Summit leaves question of AI regulation hanging

Elon Musk took center stage to discuss regulation, the role of China, and the future of work.

Last week’s AI Safety Summit brought together 150 top level government and industry representatives. It was essentially a bold diplomatic and PR move, resulting in the Bletchley Declaration, signed by China, the US, the EU, and other major powers.

The stated aim of the gathering was collaboration and ensuring the safe development of AI. The summit came in the same week as an Executive Order from President Biden pledging to take action to pursue bipartisan legislation on ensuring responsible innovation.

Musk on risk and regulation

If the summit was a performance aimed at boosting the UK’s status in AI, Elon Musk was the star act. Musk has become something of a prophet for the AI era and in an hour-long interview with British Prime Minister Rishi Sunak directly following the event, he talked about deepfakes, ChatGPT, and other disruptive developments.

“The potential is there for AI to have most likely a positive effect and create a future of abundance where there is no scarcity of goods and services,” Musk said.

“I agree with the vast majority of regulations. There are very few – less than 1%- I actually disagree with.”

Elon Musk

But he said government intervention was necessary when public safety was at risk, whether in aviation, cars, aerospace, or indeed AI. “I agree with the vast majority of regulations. There are very few – less than 1%- I actually disagree with,” Musk said. “There is some concern from people in Silicon Valley who have never dealt with regulators before who think this will crush innovation and slow them down and be annoying. It will be annoying, but we’ve learned over the years that having a referee is a good thing. At times there might be too much optimism about technology.”

China was named alongside San Francisco and London as an AI employment and innovation hub. “The single biggest objection I get to AI regulations and safety controls is – China isn’t going to do it and therefore they will jump into the lead and exceed us all,” Musk added.
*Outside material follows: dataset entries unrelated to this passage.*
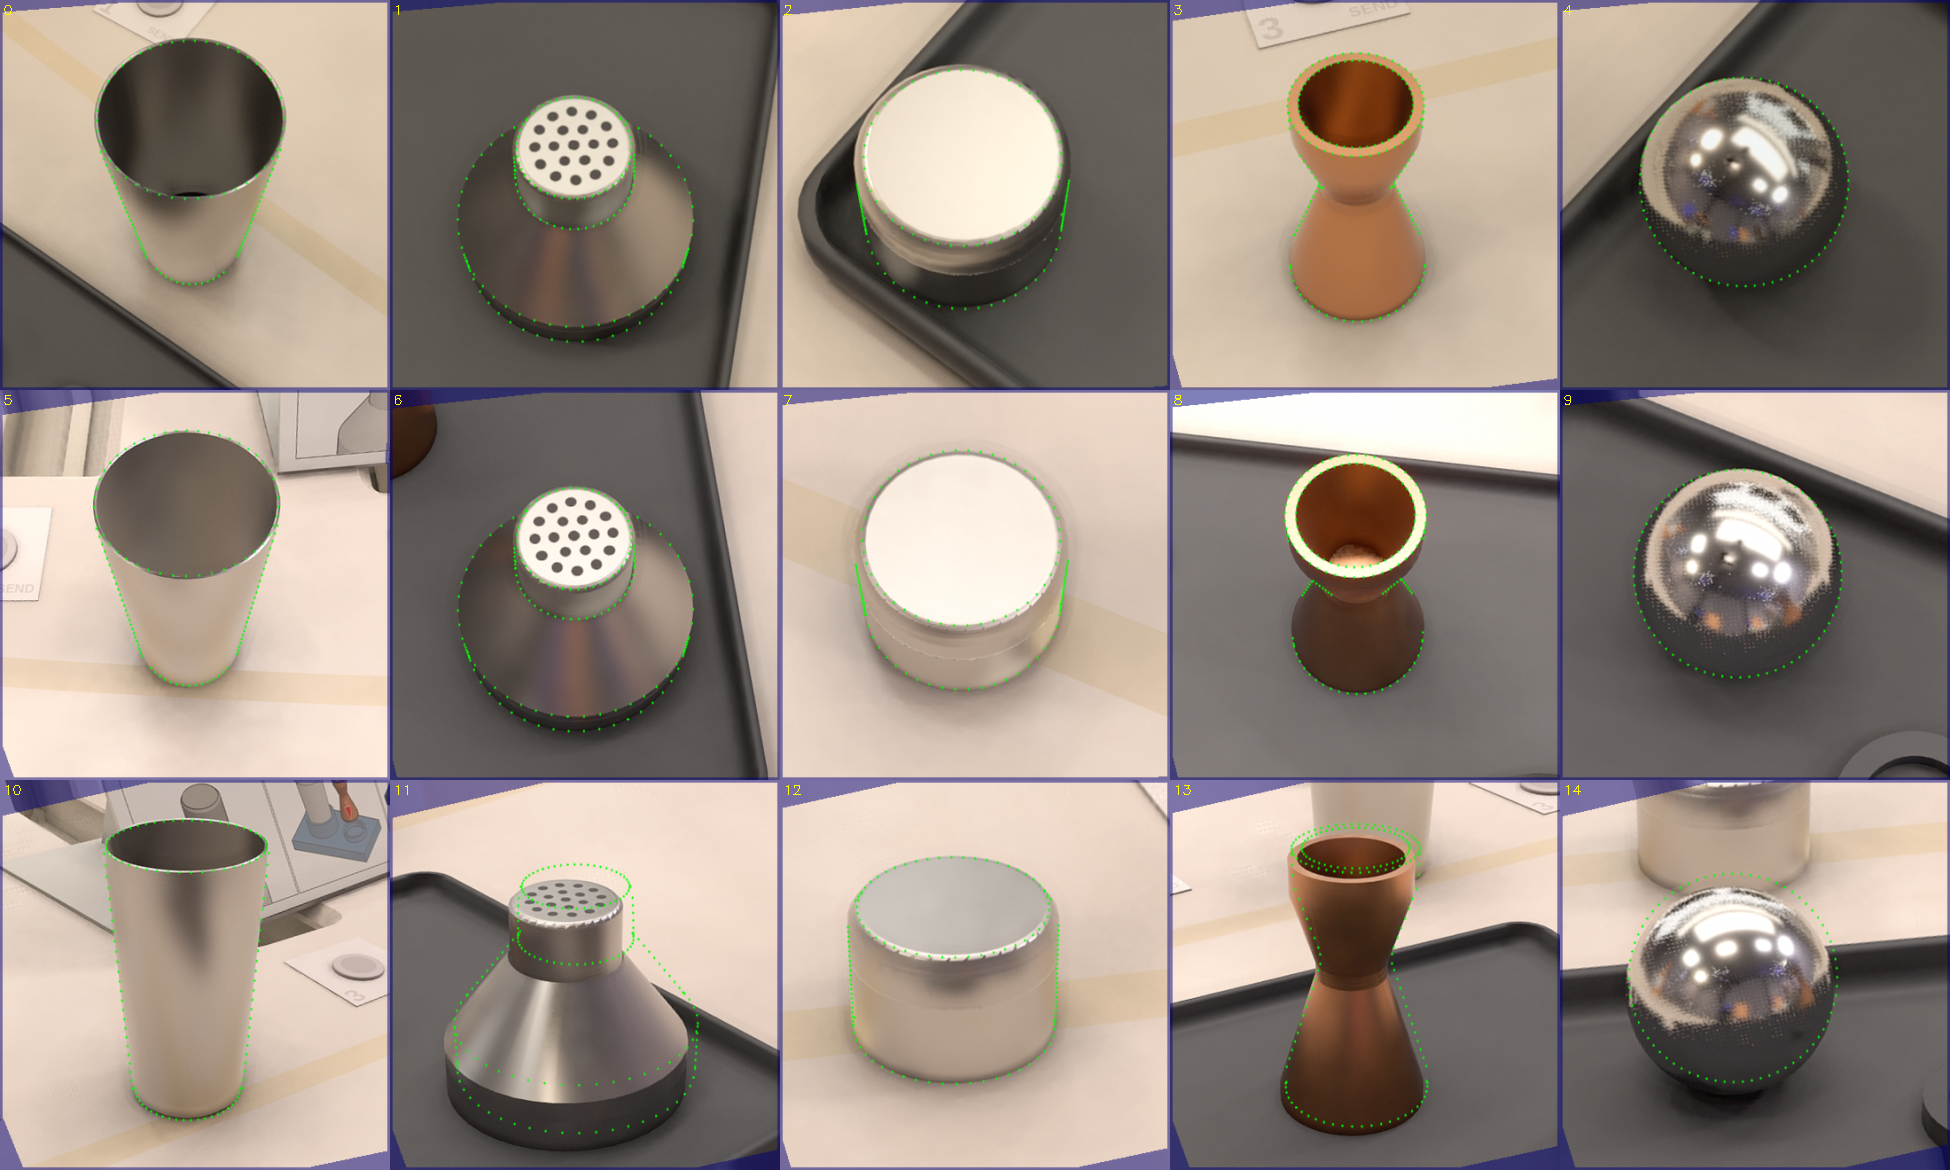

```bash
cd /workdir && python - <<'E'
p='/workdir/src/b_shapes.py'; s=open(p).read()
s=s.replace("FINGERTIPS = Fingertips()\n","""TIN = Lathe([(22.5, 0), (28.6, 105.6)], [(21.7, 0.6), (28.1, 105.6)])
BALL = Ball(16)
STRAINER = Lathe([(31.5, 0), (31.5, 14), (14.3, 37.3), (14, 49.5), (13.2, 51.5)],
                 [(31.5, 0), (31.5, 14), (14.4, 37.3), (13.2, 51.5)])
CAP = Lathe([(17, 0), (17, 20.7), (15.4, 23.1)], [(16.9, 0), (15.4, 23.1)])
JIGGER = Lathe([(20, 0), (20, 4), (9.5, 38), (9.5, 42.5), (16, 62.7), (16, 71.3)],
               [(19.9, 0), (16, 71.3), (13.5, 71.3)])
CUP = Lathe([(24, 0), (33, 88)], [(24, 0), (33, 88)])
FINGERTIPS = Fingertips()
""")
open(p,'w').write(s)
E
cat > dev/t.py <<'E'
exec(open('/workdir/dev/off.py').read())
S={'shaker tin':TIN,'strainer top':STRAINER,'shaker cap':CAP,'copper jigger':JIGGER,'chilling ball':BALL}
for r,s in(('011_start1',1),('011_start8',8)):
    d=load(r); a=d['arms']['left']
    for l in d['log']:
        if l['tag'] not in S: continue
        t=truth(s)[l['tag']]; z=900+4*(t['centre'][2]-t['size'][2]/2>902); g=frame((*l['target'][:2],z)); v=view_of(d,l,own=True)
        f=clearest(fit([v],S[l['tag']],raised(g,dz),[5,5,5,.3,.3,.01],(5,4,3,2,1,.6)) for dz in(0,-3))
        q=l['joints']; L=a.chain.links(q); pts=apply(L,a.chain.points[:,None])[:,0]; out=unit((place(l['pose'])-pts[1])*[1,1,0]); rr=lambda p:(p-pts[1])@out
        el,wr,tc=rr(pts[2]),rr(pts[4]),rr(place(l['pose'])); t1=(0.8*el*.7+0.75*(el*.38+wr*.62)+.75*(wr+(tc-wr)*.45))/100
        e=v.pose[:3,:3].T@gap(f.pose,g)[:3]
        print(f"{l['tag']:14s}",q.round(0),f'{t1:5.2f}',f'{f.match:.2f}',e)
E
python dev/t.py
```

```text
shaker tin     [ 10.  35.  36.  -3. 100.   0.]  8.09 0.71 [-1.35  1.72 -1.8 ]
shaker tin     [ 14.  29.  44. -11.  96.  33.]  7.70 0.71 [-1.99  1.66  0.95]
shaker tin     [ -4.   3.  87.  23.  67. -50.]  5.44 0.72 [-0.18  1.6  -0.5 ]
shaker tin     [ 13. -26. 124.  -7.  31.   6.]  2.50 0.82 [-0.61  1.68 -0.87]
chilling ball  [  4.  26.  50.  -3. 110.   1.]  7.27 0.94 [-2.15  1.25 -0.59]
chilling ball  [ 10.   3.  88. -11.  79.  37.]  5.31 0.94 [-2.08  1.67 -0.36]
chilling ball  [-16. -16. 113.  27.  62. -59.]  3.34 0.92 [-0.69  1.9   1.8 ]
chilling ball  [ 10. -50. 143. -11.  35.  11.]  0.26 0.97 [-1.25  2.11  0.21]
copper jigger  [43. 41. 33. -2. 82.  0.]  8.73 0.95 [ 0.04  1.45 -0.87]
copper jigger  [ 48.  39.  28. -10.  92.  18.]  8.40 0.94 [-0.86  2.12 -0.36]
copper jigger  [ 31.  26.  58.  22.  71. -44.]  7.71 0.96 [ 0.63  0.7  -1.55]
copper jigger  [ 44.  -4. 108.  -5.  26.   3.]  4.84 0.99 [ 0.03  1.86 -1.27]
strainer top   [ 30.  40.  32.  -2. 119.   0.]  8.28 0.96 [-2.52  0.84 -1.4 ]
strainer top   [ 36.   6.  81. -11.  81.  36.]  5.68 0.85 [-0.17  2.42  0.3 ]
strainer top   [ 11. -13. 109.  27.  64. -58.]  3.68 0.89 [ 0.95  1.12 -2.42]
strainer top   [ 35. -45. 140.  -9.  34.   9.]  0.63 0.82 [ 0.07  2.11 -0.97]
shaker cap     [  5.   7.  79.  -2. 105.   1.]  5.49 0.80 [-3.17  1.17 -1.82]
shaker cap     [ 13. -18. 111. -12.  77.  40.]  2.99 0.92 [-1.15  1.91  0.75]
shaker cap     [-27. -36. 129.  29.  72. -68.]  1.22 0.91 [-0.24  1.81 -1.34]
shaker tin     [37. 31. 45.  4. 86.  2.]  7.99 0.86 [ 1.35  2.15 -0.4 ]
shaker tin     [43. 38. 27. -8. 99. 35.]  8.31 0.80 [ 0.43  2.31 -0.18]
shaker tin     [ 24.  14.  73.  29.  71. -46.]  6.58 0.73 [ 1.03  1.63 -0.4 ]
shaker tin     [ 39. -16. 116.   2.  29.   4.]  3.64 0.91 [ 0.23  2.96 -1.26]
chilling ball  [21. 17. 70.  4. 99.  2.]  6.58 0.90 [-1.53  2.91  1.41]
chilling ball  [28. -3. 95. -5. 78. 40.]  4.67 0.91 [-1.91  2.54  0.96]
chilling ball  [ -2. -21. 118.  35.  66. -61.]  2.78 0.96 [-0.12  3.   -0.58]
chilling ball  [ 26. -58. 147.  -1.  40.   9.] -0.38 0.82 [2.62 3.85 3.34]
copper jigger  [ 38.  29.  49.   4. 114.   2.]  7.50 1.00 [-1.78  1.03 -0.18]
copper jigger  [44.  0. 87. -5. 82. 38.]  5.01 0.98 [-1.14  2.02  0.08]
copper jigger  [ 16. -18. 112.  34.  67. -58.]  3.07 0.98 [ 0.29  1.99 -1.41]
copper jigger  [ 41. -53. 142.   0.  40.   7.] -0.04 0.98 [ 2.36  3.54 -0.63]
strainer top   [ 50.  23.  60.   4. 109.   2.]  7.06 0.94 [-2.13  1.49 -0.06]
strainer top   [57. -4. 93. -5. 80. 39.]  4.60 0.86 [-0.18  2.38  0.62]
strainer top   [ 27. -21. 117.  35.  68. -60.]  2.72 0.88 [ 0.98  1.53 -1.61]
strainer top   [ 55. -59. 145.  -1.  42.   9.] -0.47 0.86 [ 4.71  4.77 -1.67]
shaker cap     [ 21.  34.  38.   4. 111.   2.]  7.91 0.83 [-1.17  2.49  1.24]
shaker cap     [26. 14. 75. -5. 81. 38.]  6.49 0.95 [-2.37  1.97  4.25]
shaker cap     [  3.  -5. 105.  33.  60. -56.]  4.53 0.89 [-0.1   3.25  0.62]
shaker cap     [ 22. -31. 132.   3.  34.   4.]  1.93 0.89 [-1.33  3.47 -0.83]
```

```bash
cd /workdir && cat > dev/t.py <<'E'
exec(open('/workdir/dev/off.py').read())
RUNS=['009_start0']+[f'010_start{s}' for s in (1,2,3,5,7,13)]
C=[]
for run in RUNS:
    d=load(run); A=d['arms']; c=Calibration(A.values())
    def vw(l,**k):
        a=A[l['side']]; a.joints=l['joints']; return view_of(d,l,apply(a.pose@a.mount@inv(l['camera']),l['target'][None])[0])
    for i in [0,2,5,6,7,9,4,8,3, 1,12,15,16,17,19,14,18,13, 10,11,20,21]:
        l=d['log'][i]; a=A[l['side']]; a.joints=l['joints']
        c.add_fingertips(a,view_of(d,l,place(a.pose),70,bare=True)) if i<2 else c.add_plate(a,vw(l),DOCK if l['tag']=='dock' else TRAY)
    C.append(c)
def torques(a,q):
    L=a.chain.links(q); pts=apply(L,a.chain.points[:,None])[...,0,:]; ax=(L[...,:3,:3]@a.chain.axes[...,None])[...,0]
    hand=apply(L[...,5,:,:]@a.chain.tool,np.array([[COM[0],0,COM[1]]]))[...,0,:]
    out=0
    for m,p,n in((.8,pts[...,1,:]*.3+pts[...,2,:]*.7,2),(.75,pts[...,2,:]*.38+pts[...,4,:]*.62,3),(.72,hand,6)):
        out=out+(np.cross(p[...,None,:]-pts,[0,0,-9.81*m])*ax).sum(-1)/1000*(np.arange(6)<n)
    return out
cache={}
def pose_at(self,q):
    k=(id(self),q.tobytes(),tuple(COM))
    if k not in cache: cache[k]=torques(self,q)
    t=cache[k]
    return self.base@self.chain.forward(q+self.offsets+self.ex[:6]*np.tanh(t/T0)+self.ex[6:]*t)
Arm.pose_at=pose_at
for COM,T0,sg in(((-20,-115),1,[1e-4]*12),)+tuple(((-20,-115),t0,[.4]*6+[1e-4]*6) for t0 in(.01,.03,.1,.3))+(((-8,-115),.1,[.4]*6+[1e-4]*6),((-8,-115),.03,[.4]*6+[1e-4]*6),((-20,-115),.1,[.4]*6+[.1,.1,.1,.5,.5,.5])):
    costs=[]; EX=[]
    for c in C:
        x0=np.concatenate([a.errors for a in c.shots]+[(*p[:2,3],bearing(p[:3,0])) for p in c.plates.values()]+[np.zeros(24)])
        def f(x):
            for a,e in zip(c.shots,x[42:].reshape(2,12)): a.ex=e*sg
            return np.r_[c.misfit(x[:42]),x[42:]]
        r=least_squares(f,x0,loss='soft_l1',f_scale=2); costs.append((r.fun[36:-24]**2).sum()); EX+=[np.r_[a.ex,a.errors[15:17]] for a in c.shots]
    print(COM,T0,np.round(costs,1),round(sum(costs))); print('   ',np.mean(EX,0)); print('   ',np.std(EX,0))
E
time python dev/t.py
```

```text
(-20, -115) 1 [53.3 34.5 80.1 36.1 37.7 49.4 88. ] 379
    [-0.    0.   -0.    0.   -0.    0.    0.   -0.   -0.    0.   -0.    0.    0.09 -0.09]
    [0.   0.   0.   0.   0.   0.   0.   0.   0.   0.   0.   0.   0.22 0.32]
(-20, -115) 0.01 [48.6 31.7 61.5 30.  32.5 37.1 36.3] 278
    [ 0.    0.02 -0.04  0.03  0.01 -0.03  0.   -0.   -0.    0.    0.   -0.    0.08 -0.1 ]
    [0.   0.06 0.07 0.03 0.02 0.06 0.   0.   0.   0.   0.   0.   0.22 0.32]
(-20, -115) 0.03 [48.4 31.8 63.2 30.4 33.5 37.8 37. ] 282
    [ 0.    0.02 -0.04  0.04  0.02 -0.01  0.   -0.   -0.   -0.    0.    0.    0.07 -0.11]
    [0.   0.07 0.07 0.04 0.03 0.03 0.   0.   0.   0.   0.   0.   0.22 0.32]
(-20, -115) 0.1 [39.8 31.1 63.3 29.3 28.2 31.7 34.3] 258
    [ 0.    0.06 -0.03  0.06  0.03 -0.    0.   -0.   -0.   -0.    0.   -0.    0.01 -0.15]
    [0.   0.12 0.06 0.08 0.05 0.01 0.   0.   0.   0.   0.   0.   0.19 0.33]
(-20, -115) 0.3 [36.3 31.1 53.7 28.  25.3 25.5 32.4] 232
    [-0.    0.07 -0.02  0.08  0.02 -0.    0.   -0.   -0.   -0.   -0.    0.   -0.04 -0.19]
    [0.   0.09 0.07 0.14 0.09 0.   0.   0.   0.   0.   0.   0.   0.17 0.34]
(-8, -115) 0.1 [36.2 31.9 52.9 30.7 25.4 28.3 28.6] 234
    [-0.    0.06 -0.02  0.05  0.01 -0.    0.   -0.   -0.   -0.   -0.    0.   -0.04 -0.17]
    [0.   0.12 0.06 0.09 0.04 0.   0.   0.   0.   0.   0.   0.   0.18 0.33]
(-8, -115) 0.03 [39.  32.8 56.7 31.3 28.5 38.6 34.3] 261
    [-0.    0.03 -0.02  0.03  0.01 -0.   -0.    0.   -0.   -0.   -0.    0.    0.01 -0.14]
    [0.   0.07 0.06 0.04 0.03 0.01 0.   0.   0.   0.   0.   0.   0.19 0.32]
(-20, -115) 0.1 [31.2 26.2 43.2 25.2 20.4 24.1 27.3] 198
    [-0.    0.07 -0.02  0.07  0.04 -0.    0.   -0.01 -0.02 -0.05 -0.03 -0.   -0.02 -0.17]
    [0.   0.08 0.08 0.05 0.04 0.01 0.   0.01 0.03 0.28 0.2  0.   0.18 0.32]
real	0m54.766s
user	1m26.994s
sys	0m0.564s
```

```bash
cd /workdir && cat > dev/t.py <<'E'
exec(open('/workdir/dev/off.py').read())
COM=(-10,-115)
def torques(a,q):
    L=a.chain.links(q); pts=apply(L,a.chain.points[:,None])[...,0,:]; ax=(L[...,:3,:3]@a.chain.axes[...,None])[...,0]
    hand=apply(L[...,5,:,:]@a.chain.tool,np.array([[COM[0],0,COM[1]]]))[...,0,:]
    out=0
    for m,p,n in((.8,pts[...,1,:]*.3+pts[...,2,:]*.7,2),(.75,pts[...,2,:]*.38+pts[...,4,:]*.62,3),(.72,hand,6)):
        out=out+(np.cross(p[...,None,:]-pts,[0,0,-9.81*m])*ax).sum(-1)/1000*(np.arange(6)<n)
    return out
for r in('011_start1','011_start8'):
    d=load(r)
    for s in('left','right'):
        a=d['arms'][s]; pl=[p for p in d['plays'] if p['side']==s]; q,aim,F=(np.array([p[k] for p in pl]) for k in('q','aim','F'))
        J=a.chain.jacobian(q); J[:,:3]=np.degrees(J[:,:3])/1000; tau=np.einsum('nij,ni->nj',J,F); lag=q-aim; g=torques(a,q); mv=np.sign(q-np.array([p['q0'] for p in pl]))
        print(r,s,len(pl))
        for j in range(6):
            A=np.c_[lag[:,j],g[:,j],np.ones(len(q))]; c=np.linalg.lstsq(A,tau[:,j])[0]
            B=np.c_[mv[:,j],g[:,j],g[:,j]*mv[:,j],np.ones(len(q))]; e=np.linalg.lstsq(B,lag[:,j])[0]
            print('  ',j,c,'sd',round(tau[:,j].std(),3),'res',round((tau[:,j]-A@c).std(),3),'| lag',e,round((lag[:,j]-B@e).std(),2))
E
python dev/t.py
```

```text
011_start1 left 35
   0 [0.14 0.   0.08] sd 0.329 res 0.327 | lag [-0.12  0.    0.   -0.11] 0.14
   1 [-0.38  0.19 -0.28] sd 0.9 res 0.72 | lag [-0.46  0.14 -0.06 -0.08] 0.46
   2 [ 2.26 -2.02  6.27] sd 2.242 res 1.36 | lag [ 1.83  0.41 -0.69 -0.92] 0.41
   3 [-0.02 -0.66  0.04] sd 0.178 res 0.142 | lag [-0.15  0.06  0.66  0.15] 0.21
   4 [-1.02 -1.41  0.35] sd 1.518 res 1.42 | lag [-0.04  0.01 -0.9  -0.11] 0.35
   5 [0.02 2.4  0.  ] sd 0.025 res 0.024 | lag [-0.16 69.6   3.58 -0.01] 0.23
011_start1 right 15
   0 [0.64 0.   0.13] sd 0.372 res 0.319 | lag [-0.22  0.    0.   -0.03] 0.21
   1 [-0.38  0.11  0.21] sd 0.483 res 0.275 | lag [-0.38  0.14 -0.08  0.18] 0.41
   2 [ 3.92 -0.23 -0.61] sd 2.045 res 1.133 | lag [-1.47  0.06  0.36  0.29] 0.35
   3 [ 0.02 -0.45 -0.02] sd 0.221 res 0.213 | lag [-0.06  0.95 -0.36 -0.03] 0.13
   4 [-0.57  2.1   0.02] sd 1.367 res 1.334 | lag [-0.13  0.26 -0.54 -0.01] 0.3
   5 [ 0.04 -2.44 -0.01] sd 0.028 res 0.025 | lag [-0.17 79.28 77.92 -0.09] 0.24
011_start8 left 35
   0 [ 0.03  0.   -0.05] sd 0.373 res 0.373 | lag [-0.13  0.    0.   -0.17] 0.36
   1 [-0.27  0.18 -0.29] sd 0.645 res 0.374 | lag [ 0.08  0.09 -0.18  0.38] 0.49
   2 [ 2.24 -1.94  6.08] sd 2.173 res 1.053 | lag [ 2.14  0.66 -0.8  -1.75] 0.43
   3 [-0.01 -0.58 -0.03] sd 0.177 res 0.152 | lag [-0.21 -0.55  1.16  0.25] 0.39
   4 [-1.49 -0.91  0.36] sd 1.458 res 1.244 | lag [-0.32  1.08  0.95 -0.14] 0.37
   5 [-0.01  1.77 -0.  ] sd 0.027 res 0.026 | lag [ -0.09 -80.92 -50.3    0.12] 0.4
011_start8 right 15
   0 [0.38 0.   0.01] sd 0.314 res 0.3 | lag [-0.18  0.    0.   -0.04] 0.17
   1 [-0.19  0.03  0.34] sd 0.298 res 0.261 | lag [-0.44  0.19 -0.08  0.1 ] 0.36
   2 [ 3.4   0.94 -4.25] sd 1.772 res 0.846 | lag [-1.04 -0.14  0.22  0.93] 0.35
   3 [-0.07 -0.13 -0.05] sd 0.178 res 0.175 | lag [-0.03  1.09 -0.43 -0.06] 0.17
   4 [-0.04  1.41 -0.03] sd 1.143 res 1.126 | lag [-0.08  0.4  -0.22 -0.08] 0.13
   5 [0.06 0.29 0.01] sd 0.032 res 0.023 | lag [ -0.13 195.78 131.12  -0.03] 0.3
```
Sunak and Musk agreed China’s inclusion in the summit was critical.

Asked by Sunak how regulatory change can keep pace with the latest AI developments, Musk kept his answers vague, saying that although AI will grow exponentially in the coming years, “even if there isn’t an enforcement capability, we will have an insight into AI’s capabilities”.

Future of work

The future of work is a discussion increasingly taking place across all sectors. “AI will be a leveller and an equalizer. We will essentially have access to a magic genie that will be the best and most patient tutor. Computers will happily take on the jobs that are dangerous and tedious. We won’t have a universal basic income, we’ll have a universal high income,” Musk said.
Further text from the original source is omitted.